I have a piece up at the Prospect about the obvious constitutionality of the Affordable Care Act. In particular, the “activity/inactivity” distinction cooked up by conservatives to get the ACA ruled unconstitutional 1)has no basis in the text of the Constitution or Supreme Court precedent and 2)is particularly inapplicable in the context of health care:
The first problem with the argument is the assumption that people without insurance are choosing not to participate in the market for health care. This argument might have some validity if we lived in a libertarian dystopia in which people without health insurance were left to die in the case of a medical emergency. But this is not the case. As the administration brief points out, “for decades, state and federal laws—reflecting deeply rooted societal values—have required emergency rooms to stabilize patients who arrive with an emergency condition, and common-law and ethical duties restrict a physician’s ability to terminate a patient-physician relationship.” The uninsured consumed nearly $120 billion in medical services in the last year for which there is good data (2008). People who go without medical insurance, then, are not choosing to exclude themselves from the health-care market in any meaningful sense; as the Obama administration brief reads, “[i]ndividuals without insurance actively participate in the health care market, but they pay only a fraction of the cost of the services they consume.” Not only is this free riding not some kind of constitutionally protected liberty, it represents exactly the kind of collective-action problem that the commerce clause was designed to give the federal government the ability to address.

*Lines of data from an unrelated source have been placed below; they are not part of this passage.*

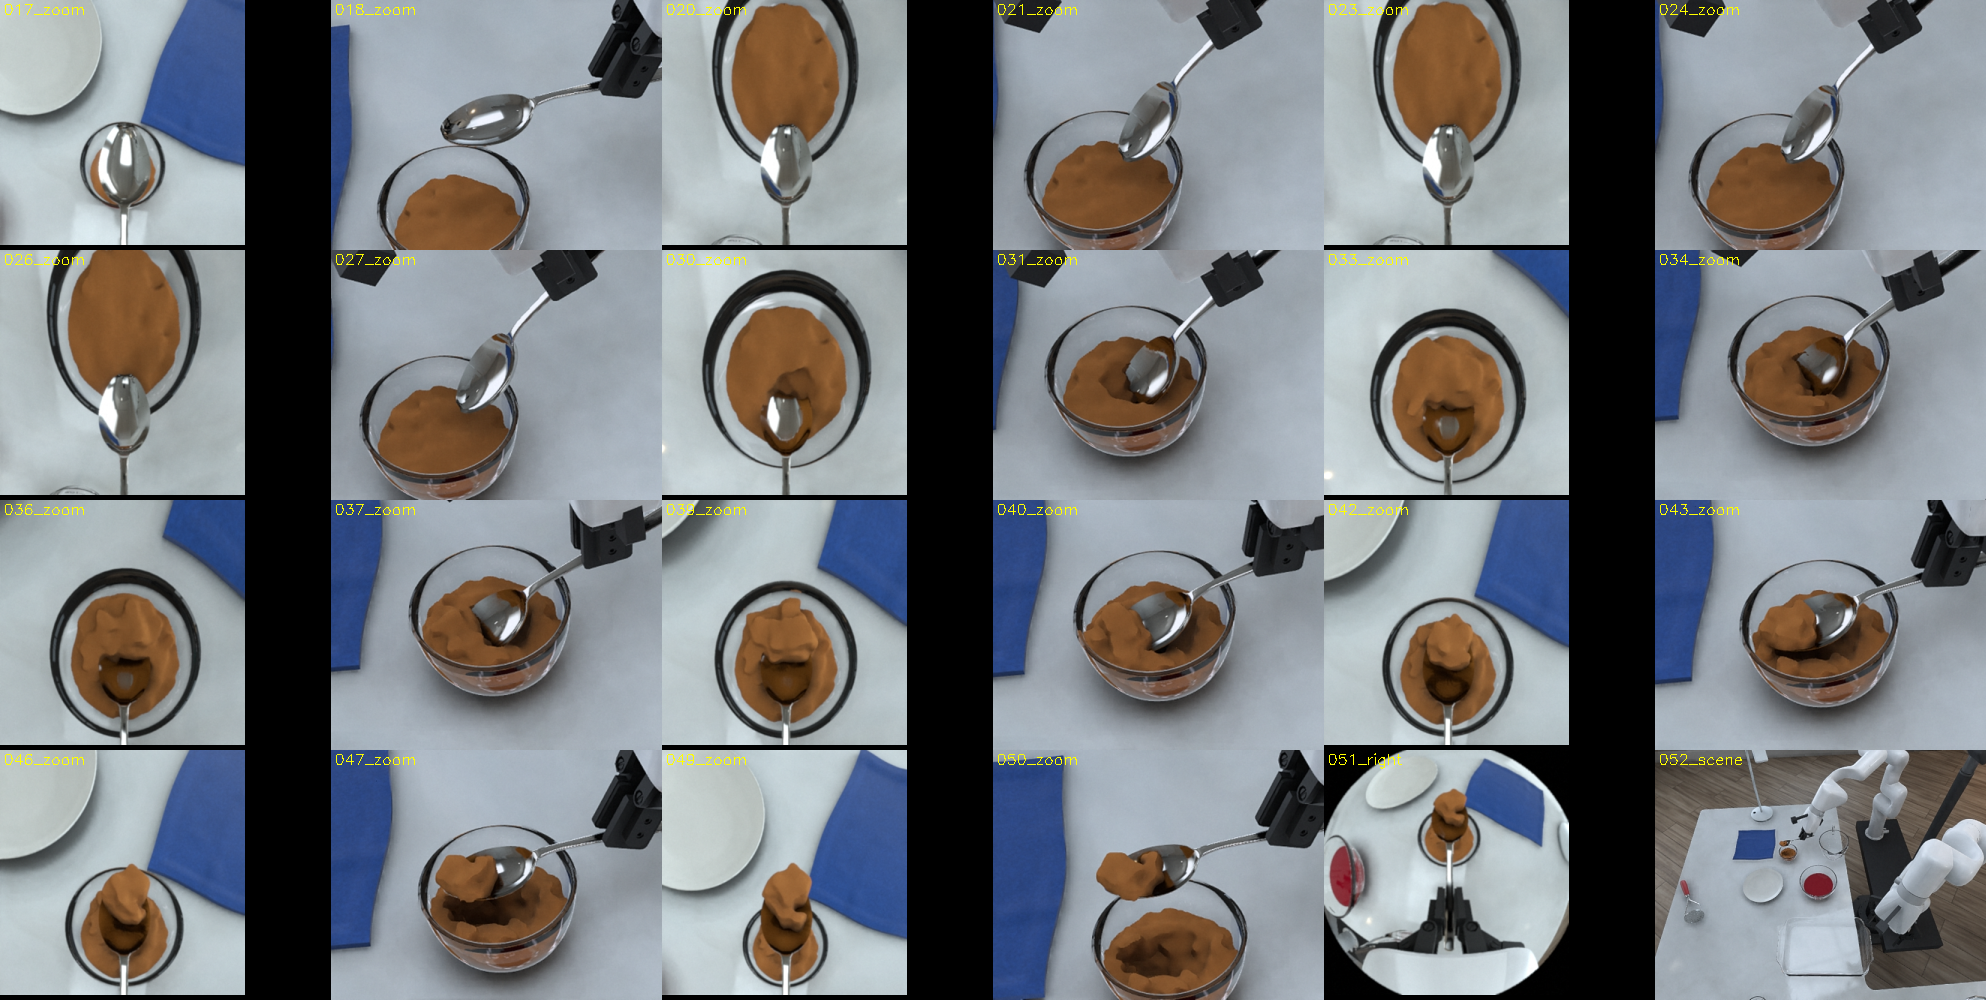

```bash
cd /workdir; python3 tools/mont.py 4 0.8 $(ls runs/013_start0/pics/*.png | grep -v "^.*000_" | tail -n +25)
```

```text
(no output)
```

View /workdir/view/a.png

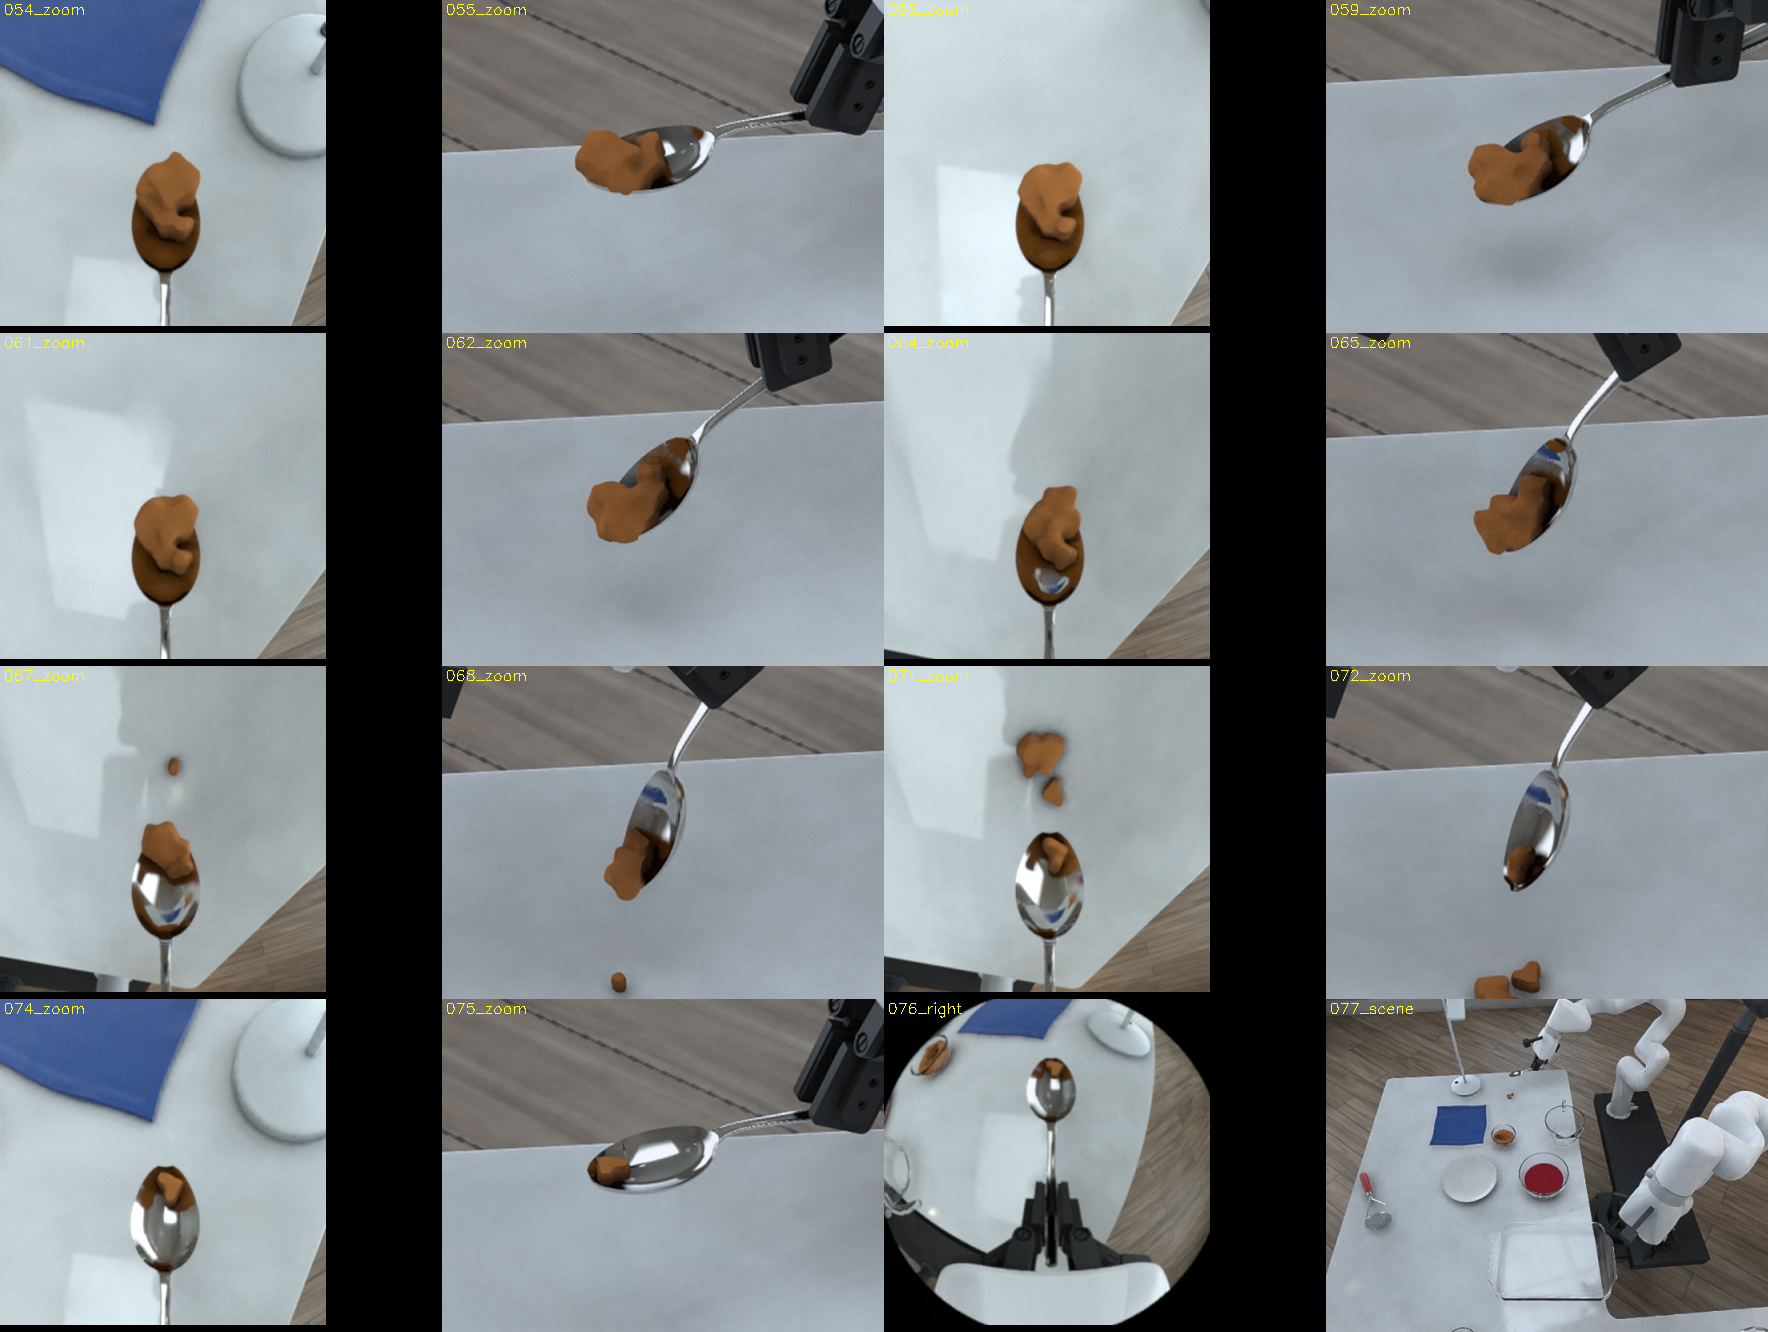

Another point worth adding is that people making the ad hoc arguments about the unconstitutionality of the ACA have claimed that the regulation of “inactivity” is especially dangerous because it lacks a “limiting principle” — allegedly, if the government can regulate your “inactive” choice to let taxpayers pay your emergency medical care it can regulate anything. Leaving aside the fact that the argument is specious on its face, a limiting principle of course remains in place — U.S. v. Lopez. In Lopez, nothing direct economic or involving interstate markets was involved, and Congress provided no evidence that there were substantial indirect economic effects or that states were incompetent to deal with the problem. With respect to the ACA, conversely, the regulation is not merely rationally related to but essential to a broader regulatory framework that is almost universally conceded to be constitutional, and health insurance presents potential collective action problems that states would be unable to solve in light of federal action to end discriminatory insurance company practices. Upholding the ACA would do nothing to undermine the “limiting principle” actually established by the Rehnquist Court.